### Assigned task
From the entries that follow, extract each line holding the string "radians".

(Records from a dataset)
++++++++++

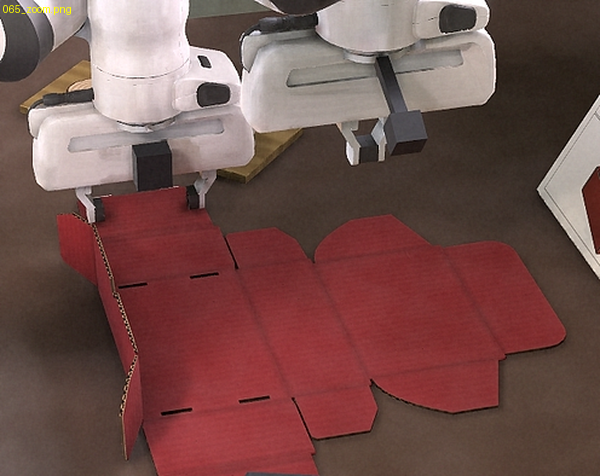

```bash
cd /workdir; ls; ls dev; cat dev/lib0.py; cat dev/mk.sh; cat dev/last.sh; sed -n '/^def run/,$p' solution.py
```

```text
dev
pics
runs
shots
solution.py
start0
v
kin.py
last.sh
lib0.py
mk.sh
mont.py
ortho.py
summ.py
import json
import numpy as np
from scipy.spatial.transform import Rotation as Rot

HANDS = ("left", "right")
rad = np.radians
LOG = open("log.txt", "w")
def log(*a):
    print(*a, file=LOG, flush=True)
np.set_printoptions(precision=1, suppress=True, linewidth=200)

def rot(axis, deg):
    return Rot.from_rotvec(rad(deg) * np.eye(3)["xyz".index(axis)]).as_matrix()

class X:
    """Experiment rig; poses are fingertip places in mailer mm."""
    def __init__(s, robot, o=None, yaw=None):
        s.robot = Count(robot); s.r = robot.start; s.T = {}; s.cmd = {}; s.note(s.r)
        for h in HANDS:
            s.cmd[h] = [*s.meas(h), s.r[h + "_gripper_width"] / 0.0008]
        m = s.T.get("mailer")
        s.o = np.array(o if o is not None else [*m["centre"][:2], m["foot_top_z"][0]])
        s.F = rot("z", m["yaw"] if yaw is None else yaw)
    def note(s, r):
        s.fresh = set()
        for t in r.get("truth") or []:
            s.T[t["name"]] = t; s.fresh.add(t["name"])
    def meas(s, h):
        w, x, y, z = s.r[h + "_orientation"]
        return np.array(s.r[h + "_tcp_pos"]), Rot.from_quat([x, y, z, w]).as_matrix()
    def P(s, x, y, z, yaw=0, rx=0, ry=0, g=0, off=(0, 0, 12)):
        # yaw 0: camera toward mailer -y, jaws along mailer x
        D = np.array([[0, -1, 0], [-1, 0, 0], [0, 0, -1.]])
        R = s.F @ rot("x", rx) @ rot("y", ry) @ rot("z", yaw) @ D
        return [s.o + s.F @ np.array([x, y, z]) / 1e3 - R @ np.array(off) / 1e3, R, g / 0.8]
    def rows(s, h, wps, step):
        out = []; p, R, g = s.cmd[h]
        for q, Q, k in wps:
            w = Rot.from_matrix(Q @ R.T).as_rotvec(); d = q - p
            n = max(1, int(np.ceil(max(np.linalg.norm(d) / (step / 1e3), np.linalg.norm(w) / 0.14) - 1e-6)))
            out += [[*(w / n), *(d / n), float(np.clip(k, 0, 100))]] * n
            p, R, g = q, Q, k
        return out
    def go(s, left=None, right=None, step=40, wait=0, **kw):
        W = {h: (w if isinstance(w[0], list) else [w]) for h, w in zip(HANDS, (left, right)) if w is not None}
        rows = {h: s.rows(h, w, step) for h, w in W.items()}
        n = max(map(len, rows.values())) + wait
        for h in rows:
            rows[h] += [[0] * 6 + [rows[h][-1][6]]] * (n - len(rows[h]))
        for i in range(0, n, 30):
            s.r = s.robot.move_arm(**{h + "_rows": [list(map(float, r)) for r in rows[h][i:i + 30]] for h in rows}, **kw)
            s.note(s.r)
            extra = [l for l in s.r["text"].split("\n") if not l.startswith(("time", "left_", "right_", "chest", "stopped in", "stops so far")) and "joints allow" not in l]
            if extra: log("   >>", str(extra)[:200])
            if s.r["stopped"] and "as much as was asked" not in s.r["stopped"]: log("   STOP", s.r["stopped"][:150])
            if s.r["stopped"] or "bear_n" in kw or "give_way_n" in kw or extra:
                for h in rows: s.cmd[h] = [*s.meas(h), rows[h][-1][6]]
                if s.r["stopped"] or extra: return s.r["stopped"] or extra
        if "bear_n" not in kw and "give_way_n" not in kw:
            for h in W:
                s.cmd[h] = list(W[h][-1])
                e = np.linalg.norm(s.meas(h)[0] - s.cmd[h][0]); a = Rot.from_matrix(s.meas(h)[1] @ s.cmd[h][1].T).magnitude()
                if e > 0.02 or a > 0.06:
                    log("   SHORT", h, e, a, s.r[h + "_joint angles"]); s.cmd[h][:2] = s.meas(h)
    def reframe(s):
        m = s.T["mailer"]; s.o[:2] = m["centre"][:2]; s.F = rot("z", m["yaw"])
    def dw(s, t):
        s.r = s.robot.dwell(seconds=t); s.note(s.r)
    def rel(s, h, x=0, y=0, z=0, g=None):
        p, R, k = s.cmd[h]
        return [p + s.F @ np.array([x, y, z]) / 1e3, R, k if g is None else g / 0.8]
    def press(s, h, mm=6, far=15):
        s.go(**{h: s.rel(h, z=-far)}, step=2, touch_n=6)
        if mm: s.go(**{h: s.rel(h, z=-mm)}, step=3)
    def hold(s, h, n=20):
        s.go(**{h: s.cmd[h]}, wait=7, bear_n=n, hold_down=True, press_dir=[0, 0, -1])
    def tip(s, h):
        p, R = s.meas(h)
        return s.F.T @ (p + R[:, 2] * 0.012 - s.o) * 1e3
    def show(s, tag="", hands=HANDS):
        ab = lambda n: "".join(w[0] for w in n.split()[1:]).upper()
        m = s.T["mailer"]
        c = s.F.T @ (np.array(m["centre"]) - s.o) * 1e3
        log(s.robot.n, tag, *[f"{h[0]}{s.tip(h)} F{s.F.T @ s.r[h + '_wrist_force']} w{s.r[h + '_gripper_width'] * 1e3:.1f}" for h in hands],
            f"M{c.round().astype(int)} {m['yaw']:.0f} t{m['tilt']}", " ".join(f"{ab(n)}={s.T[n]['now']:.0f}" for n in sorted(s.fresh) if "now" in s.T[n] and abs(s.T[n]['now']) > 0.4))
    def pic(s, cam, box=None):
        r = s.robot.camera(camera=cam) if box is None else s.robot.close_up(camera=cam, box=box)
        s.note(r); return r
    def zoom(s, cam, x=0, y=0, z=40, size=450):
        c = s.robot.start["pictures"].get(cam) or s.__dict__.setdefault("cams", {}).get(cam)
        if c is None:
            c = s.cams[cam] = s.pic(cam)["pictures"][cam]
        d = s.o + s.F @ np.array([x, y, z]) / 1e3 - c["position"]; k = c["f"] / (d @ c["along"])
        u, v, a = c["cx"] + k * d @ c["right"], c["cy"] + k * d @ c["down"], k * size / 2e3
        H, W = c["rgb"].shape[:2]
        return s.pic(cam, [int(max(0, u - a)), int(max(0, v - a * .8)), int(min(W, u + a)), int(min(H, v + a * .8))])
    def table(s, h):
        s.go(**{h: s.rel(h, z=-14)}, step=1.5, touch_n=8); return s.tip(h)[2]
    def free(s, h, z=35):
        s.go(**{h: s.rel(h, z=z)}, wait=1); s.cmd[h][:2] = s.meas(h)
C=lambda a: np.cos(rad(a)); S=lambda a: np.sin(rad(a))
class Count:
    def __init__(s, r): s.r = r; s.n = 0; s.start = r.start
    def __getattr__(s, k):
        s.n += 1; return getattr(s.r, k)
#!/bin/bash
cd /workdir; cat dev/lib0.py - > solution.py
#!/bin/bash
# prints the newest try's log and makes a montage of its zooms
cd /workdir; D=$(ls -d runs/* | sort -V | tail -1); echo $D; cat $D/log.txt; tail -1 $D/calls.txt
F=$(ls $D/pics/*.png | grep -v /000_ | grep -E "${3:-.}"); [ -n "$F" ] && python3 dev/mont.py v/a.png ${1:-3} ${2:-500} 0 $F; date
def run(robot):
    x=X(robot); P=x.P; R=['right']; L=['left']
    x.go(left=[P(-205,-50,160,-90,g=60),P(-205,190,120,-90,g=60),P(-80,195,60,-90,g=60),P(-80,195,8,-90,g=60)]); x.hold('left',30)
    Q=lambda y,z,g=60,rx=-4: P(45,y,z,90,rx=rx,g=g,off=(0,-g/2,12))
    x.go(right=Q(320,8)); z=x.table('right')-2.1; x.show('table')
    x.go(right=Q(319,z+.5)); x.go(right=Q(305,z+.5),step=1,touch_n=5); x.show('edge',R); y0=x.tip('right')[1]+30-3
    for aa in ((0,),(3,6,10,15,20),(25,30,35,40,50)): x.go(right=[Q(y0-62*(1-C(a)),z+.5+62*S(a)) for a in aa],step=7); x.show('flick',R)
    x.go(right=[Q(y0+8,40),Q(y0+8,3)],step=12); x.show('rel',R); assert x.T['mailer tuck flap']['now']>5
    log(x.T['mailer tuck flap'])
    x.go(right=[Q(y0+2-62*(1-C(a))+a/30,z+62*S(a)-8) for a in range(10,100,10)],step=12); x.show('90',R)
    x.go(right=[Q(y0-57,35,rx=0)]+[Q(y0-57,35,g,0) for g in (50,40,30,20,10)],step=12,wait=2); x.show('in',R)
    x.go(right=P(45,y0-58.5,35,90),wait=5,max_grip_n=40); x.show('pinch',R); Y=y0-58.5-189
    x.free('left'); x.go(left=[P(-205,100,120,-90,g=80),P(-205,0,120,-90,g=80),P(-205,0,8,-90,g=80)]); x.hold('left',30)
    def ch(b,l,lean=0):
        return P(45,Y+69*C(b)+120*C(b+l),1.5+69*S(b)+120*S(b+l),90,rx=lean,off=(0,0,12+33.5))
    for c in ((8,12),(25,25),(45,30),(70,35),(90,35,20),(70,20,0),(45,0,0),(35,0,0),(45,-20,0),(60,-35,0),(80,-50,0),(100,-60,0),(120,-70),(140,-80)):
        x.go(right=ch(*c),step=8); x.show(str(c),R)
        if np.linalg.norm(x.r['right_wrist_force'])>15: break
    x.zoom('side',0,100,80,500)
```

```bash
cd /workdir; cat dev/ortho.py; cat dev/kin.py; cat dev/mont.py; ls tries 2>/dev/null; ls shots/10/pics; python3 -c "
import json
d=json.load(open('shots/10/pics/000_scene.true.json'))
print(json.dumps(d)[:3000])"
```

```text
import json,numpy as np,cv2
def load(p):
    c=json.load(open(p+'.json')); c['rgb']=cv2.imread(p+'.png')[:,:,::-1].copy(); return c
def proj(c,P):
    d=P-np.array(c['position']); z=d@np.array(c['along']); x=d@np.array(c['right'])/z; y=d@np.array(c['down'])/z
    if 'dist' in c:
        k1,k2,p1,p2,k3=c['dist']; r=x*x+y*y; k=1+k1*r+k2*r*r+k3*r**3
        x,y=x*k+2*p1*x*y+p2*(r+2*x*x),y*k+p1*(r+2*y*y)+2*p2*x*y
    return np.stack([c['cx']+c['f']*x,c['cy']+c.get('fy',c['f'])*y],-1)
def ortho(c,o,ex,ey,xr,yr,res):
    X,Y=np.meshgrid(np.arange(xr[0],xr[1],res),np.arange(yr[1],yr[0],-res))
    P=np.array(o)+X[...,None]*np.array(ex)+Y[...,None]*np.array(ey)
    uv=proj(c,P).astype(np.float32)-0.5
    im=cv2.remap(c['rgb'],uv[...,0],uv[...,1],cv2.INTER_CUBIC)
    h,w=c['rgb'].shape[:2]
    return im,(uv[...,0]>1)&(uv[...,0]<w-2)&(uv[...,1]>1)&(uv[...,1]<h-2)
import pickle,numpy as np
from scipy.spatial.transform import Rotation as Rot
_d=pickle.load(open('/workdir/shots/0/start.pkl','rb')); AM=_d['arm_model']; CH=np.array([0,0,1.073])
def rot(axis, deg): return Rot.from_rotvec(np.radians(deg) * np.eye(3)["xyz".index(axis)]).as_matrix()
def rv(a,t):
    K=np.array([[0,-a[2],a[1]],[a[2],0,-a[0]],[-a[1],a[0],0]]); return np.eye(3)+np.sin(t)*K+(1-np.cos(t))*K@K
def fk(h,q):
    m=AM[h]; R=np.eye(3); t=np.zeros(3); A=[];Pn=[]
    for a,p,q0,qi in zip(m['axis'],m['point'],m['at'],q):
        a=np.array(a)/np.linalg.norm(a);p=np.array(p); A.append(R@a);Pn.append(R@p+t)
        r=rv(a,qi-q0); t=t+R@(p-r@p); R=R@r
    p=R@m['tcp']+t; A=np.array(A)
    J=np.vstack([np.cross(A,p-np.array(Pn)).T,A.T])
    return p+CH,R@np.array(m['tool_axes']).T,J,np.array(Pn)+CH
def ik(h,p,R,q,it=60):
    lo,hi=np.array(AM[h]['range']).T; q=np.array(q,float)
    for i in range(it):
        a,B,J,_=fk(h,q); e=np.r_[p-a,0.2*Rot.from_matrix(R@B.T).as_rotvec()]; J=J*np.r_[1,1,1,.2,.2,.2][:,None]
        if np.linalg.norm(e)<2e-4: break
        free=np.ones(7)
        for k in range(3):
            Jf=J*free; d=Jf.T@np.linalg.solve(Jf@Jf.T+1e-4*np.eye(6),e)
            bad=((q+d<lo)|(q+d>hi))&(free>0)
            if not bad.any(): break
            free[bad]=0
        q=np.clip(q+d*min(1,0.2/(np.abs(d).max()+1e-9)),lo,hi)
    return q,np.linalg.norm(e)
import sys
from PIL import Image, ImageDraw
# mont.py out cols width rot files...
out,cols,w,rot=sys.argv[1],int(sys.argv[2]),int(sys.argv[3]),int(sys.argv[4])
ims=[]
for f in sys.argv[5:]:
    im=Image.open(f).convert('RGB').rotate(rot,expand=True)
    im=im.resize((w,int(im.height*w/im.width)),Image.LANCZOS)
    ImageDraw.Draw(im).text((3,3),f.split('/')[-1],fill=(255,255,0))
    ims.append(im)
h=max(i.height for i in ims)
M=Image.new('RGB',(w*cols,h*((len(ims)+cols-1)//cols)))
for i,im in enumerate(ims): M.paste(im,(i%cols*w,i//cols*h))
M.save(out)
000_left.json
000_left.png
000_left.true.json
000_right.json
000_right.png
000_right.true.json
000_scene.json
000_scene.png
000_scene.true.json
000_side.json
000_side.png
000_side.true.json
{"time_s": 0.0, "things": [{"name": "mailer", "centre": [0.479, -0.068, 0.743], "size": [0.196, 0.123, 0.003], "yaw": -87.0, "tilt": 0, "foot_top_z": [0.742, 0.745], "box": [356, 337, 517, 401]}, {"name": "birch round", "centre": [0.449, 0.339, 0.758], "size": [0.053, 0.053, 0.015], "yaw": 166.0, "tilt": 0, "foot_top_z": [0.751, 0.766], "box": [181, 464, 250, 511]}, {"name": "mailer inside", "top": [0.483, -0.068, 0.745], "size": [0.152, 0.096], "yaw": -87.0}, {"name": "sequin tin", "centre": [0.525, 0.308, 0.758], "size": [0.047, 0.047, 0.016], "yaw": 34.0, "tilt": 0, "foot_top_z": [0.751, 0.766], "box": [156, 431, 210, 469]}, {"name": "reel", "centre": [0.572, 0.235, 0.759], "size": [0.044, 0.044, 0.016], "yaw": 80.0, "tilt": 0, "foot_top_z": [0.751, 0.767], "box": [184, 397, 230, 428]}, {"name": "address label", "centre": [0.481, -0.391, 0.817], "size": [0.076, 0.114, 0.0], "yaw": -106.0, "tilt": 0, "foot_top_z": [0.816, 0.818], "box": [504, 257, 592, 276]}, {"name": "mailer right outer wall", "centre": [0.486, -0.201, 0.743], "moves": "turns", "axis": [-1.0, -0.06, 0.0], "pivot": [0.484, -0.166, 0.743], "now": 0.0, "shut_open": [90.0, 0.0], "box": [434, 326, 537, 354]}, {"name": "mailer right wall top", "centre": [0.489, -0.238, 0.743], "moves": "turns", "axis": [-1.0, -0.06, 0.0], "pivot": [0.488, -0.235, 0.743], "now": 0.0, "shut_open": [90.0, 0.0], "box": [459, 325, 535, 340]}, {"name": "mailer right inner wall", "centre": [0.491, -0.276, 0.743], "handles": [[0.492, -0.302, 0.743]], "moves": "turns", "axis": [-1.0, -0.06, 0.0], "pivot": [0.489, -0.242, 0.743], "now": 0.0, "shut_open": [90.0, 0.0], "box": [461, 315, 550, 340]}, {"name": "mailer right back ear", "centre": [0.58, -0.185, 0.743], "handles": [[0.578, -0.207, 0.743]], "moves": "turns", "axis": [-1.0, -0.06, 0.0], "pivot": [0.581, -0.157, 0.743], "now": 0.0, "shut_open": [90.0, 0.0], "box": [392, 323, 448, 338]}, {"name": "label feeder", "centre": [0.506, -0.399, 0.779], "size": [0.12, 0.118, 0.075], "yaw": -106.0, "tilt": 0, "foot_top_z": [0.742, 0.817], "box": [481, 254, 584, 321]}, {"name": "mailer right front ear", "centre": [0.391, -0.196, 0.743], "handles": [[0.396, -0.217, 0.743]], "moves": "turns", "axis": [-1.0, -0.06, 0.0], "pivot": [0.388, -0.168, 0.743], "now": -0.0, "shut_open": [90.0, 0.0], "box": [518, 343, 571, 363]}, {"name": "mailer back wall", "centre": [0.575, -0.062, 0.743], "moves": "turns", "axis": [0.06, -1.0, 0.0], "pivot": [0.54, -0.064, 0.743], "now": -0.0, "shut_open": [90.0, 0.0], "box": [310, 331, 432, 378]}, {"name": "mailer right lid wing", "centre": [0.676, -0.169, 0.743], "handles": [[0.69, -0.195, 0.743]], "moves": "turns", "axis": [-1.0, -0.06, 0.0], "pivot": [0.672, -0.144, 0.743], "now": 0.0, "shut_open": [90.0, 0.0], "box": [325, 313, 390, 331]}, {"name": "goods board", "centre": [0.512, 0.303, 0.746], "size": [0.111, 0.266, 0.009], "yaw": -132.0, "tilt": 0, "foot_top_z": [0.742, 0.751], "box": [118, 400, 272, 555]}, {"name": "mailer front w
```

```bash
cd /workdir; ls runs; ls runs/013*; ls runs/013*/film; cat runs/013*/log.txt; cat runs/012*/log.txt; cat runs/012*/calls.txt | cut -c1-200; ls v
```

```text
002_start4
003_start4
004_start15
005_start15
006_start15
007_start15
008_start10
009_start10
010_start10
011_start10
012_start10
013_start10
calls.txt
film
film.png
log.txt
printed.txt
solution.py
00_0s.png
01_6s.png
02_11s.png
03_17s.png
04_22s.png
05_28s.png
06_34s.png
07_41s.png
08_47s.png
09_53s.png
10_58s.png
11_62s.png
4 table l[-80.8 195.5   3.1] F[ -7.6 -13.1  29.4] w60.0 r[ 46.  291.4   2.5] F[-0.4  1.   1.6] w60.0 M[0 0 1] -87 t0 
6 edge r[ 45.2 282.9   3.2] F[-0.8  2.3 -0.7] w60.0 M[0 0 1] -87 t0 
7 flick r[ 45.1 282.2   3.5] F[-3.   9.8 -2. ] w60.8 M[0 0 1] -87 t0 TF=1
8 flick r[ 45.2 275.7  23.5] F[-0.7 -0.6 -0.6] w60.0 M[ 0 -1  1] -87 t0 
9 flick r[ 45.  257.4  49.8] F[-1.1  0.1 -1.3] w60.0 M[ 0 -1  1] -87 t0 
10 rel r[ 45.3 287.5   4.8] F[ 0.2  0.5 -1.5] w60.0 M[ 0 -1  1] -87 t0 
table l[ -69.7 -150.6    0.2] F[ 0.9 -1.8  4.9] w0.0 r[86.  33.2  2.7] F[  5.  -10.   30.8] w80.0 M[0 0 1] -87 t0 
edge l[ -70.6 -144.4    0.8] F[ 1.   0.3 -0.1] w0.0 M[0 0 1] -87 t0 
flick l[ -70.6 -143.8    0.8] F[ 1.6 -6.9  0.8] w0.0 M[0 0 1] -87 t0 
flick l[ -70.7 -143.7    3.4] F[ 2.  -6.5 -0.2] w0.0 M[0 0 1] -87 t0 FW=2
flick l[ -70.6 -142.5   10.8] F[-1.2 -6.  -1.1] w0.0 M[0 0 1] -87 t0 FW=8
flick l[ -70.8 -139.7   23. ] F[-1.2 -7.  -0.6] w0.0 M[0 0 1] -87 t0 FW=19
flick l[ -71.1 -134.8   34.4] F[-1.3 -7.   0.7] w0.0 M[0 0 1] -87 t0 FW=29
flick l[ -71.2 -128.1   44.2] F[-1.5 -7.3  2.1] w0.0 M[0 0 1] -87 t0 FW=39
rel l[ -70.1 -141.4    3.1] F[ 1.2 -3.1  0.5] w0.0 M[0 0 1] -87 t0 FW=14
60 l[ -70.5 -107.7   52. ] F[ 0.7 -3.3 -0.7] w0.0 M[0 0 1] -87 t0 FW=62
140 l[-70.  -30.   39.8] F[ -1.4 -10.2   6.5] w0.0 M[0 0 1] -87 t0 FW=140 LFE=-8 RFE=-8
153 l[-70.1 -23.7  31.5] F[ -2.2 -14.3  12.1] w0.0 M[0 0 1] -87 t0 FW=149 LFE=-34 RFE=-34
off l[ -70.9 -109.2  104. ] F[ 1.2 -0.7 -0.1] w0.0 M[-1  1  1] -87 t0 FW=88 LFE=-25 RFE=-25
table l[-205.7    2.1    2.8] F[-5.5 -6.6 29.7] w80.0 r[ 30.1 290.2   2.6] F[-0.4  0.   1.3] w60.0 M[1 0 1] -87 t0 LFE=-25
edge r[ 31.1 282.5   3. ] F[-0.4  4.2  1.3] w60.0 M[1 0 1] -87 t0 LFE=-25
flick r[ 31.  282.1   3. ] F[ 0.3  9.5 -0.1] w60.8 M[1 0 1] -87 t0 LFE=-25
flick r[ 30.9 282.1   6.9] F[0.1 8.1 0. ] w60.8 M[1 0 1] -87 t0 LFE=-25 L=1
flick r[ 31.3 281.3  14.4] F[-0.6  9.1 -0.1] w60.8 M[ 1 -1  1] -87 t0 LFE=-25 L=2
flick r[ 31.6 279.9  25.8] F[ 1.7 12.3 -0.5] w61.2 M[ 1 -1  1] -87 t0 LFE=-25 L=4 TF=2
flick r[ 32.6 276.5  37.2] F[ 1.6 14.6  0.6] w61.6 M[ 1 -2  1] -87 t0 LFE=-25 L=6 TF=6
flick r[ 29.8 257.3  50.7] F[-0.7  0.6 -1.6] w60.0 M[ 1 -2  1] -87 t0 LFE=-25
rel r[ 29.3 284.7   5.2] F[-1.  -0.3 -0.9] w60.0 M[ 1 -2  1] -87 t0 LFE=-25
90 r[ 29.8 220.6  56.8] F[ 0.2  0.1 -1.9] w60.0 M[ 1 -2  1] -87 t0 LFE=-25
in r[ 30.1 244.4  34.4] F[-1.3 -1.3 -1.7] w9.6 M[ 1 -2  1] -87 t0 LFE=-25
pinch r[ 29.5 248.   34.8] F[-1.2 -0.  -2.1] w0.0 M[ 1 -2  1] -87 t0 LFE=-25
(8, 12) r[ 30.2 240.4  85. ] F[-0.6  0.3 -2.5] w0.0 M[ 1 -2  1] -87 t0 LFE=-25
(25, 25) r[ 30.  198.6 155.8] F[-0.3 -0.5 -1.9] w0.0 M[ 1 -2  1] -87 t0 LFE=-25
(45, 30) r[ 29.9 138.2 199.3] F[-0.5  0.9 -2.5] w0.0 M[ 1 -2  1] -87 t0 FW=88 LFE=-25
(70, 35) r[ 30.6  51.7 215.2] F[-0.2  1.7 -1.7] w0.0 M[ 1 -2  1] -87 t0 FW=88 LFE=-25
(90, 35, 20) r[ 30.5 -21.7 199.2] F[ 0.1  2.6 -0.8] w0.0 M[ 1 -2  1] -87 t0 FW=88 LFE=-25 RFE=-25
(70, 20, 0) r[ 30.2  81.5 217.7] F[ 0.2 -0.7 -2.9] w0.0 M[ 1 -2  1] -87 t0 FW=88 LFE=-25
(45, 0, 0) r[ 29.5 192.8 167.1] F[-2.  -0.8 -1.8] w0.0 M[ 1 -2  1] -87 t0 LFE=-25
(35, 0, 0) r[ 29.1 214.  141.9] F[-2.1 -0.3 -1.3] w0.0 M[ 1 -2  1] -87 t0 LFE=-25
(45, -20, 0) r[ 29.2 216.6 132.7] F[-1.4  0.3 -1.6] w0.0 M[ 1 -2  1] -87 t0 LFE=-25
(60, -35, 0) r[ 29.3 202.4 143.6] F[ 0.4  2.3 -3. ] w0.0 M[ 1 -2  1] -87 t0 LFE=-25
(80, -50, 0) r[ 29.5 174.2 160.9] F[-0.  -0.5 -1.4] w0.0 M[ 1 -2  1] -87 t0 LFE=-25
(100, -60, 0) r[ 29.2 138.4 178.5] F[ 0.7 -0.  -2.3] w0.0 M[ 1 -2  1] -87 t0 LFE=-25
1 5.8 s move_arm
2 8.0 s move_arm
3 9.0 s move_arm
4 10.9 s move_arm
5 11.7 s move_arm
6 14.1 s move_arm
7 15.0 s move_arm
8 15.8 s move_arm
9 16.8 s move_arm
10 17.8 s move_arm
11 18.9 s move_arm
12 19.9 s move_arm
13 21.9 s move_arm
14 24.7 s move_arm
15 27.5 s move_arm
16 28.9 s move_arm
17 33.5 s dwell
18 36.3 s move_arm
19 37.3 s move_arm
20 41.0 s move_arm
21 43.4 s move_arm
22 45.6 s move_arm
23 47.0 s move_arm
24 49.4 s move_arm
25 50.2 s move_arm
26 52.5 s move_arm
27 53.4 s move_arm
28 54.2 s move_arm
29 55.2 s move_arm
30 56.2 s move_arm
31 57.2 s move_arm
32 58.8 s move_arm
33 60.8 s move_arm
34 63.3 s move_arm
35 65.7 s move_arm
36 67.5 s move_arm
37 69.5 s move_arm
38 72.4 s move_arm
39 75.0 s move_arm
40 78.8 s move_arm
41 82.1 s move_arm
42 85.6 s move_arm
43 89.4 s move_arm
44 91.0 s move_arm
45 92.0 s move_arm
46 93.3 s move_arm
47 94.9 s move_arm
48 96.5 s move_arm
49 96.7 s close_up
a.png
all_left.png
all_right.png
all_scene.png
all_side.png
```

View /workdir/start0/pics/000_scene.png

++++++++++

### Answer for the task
rad = np.radians
def rot(axis, deg): return Rot.from_rotvec(np.radians(deg) * np.eye(3)["xyz".index(axis)]).as_matrix()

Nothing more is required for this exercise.